Junior linebacker Owen Pappoe thought it would be a good idea to discuss the Iron Bowl with Harsin not long after Harsin's arrival.
"I actually tried to talk to him, but he actually stopped me," Pappoe said. "He said, 'Look, man, we're going to take things one at a time. Focus on going 1-0 every week, and when we get there, we're going to deal with it.'"
The first head-to-head pairing of SEC teams this season is not one to be overlooked, as Missouri will travel to Kentucky on Sept. 11. The winner between Eli Drinkwitz's Tigers and the Wildcats of Mark Stoops would be viewed as the chief Eastern Division challenger to the top tandem of Georgia and Florida.
"I have a whole lot of respect for Coach Stoops and the job that he's done at Kentucky," Drinkwitz said Thursday. "He's probably the most consistent coach in our league outside of Coach Saban, and I just have a lot of respect for who he is and how he runs his program. It is absolutely going to be a tremendous challenge on the road.
"It's the first time we're going to face that kind of crowd, and there are going to be a lot of unknowns. Obviously, they have a new offensive coordinator, so you're not going to have a whole lot of tape on what they're going to do. Like any game in this league, it's going to be a tremendous challenge."
Missouri was 5-3 late last season before faltering against Georgia and Mississippi State and couldn't play in the Music City Bowl due to COVID-related issues. Kentucky had a 4-6 regular season before defeating North Carolina State in the Gator Bowl.
"I think we're all chasing to win the East," Drinkwitz said. "I don't know a team outside of Missouri that's won the East besides Georgia and Florida since we've joined the league, so we're all working to get there."
The SEC has a slew of head coaches who earned opportunities after stints as a coordinator, but Sam Pittman of Arkansas spent three decades as an offensive line coach before getting his break last year in Fayetteville.
"What many people don't realize is that if you're an offensive line coach, you talk to 20 people every day," Pittman said. "It's not like you have five guys in your room, so you are coordinating a team of basically half the offense. You have to understand secondary play because that helps you understand blitzes. You have to understand different fronts and what they mean, so you're very knowledgeable. All these offensive line coaches are.
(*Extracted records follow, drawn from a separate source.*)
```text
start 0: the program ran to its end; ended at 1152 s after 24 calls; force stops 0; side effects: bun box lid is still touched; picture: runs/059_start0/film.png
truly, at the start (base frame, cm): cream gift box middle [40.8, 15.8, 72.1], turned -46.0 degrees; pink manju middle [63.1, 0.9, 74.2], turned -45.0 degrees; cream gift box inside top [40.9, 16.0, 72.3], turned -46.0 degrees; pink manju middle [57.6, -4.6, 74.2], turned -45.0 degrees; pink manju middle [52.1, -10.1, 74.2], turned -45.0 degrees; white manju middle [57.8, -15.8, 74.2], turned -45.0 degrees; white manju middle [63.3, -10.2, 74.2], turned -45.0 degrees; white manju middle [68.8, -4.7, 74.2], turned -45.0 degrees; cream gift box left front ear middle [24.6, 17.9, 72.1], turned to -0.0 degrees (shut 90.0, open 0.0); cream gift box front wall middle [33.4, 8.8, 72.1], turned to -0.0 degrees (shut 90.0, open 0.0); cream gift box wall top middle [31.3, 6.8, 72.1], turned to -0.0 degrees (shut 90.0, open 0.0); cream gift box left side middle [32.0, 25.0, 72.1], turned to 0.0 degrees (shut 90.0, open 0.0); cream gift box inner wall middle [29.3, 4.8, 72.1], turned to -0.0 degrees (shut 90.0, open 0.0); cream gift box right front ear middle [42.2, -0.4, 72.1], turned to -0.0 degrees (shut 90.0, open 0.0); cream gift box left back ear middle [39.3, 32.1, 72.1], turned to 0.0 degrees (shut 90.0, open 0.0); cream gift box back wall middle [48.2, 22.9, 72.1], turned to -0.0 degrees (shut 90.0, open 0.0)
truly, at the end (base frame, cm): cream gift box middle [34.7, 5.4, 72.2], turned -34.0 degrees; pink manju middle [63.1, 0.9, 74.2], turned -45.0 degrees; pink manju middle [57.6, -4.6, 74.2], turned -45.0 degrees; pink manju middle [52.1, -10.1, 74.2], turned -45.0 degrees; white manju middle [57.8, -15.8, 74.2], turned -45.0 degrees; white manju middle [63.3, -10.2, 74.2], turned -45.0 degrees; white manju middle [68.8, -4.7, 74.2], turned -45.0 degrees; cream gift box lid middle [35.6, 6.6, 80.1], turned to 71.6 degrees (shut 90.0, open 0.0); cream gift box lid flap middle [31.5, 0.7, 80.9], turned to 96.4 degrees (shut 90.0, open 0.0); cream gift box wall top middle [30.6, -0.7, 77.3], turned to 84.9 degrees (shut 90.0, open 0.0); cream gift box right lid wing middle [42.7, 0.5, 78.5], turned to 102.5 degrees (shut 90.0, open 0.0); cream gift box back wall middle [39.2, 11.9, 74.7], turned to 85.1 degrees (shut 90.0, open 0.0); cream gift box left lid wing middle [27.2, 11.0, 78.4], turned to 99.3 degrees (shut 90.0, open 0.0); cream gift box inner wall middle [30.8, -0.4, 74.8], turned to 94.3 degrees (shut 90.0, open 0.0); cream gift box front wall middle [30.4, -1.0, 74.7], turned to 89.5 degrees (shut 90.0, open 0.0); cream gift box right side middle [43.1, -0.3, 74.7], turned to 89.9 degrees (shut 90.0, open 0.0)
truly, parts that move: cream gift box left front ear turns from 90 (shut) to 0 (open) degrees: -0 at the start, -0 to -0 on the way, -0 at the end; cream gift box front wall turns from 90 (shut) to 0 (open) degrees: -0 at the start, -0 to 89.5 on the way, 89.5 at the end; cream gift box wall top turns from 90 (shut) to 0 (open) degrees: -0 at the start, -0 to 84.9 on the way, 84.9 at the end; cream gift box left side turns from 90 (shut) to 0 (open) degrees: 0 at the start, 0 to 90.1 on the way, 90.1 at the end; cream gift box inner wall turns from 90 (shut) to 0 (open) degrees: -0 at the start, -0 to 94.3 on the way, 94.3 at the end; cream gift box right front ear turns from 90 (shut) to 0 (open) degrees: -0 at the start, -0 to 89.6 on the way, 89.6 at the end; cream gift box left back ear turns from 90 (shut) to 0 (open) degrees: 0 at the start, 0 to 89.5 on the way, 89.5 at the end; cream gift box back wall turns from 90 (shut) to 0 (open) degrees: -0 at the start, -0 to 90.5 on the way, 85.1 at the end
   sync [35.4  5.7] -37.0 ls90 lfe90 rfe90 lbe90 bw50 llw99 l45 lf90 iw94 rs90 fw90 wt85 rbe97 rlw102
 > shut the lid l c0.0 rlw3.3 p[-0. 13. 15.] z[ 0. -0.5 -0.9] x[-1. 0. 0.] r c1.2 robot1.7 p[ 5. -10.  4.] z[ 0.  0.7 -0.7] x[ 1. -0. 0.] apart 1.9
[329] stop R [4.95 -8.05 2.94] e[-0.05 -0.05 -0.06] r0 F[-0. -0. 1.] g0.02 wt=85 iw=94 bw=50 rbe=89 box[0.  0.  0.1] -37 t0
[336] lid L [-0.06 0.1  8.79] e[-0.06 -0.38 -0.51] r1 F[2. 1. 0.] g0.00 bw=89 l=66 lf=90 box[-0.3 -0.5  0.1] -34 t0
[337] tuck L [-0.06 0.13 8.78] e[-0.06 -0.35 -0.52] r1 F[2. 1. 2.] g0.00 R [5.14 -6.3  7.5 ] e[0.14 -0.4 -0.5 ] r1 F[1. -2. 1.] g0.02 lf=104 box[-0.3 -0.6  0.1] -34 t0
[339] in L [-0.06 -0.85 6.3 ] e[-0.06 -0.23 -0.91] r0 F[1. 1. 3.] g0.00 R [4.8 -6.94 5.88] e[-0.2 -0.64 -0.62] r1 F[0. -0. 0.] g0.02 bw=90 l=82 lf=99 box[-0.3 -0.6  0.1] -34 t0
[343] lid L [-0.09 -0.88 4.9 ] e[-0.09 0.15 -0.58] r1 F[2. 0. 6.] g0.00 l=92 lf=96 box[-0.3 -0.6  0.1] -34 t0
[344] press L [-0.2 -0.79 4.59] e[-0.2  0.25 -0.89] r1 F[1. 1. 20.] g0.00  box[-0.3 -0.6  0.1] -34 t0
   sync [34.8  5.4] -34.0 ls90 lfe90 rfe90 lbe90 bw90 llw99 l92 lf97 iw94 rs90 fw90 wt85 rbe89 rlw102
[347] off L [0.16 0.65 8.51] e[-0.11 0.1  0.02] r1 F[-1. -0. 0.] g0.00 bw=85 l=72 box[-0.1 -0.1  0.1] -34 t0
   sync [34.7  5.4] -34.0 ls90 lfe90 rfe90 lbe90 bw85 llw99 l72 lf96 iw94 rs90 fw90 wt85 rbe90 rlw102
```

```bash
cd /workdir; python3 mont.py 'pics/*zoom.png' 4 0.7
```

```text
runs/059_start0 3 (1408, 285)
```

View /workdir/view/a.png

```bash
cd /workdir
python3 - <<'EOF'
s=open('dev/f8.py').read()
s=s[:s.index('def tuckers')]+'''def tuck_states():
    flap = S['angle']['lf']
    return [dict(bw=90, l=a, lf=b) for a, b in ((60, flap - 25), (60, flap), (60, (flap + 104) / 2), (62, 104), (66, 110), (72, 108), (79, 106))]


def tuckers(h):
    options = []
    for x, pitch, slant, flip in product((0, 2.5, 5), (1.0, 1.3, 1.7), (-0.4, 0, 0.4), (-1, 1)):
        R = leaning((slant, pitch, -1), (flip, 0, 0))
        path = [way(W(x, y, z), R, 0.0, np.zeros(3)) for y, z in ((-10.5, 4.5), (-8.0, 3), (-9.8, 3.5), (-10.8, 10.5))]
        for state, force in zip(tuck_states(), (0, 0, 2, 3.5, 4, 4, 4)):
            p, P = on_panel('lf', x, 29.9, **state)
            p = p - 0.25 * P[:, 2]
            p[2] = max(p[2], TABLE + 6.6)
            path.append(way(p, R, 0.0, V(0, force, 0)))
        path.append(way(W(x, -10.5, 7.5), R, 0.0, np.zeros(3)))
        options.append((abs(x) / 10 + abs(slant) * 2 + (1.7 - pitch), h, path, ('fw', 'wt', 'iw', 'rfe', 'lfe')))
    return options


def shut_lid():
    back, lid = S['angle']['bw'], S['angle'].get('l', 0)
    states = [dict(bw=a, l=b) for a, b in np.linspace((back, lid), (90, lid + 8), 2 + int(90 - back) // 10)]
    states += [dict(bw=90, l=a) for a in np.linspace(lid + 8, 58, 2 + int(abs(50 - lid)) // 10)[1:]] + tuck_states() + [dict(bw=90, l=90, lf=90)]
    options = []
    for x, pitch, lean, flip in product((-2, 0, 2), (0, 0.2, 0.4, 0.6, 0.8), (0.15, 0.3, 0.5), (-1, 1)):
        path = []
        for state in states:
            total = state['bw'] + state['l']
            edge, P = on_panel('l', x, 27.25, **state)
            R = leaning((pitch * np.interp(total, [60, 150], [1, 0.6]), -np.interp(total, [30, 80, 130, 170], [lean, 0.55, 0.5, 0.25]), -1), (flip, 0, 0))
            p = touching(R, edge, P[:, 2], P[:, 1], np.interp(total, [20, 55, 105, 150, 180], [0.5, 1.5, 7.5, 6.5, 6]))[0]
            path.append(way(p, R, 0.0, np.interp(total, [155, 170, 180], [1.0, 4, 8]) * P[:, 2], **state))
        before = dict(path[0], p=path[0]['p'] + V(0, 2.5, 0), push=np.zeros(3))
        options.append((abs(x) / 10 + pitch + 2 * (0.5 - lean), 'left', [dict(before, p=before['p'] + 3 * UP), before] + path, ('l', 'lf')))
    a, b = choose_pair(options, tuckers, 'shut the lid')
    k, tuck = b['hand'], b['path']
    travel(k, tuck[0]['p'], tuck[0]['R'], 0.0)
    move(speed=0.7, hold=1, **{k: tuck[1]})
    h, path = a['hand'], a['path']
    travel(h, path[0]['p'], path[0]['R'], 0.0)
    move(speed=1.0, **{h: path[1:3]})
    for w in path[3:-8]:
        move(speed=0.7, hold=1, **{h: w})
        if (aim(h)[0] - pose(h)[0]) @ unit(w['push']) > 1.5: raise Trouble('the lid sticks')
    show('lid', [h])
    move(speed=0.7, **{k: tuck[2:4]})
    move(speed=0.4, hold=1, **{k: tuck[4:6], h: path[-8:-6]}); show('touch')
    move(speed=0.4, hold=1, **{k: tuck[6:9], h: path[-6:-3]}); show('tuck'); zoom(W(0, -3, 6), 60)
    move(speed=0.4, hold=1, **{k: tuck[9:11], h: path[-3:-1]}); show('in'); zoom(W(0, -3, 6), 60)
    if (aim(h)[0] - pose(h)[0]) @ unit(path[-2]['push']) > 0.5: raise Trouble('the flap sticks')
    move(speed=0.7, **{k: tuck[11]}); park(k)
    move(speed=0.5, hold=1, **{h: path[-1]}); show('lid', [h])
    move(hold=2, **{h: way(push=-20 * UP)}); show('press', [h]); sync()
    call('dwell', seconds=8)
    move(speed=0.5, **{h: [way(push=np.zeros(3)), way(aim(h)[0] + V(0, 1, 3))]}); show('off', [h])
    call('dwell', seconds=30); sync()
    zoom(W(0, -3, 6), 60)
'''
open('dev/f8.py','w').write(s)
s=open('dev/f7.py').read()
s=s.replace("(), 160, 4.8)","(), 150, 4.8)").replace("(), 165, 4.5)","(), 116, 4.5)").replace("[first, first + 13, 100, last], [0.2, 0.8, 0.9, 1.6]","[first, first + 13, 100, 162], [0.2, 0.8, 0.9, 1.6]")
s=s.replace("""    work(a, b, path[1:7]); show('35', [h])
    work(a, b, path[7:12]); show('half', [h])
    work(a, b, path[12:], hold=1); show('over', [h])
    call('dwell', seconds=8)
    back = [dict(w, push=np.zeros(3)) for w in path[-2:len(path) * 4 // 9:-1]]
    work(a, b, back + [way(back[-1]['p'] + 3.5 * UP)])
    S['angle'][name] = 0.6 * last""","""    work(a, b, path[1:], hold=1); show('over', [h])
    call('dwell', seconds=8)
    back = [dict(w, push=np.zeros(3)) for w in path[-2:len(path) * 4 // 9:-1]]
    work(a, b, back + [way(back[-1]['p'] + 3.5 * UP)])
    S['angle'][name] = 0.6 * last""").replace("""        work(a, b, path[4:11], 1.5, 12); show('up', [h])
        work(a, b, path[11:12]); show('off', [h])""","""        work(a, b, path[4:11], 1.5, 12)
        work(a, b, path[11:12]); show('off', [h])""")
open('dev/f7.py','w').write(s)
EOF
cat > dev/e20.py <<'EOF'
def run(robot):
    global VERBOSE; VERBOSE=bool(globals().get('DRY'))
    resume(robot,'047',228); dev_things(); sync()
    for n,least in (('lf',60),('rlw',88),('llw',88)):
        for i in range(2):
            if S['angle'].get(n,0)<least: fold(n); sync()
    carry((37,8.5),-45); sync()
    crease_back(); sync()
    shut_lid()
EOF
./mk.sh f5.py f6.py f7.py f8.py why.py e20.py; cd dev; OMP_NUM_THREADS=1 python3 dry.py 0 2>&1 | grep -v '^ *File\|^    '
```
"I certainly don't want to be the torch bearer. I don't want that kind of pressure on me, but I would like to see more if they're qualified and they're ready to go — I think a big part of me being a head coach at Arkansas was because I was there at Arkansas before. I had to be qualified, but I think a big part of mine was the passion I had for the University of Arkansas, too."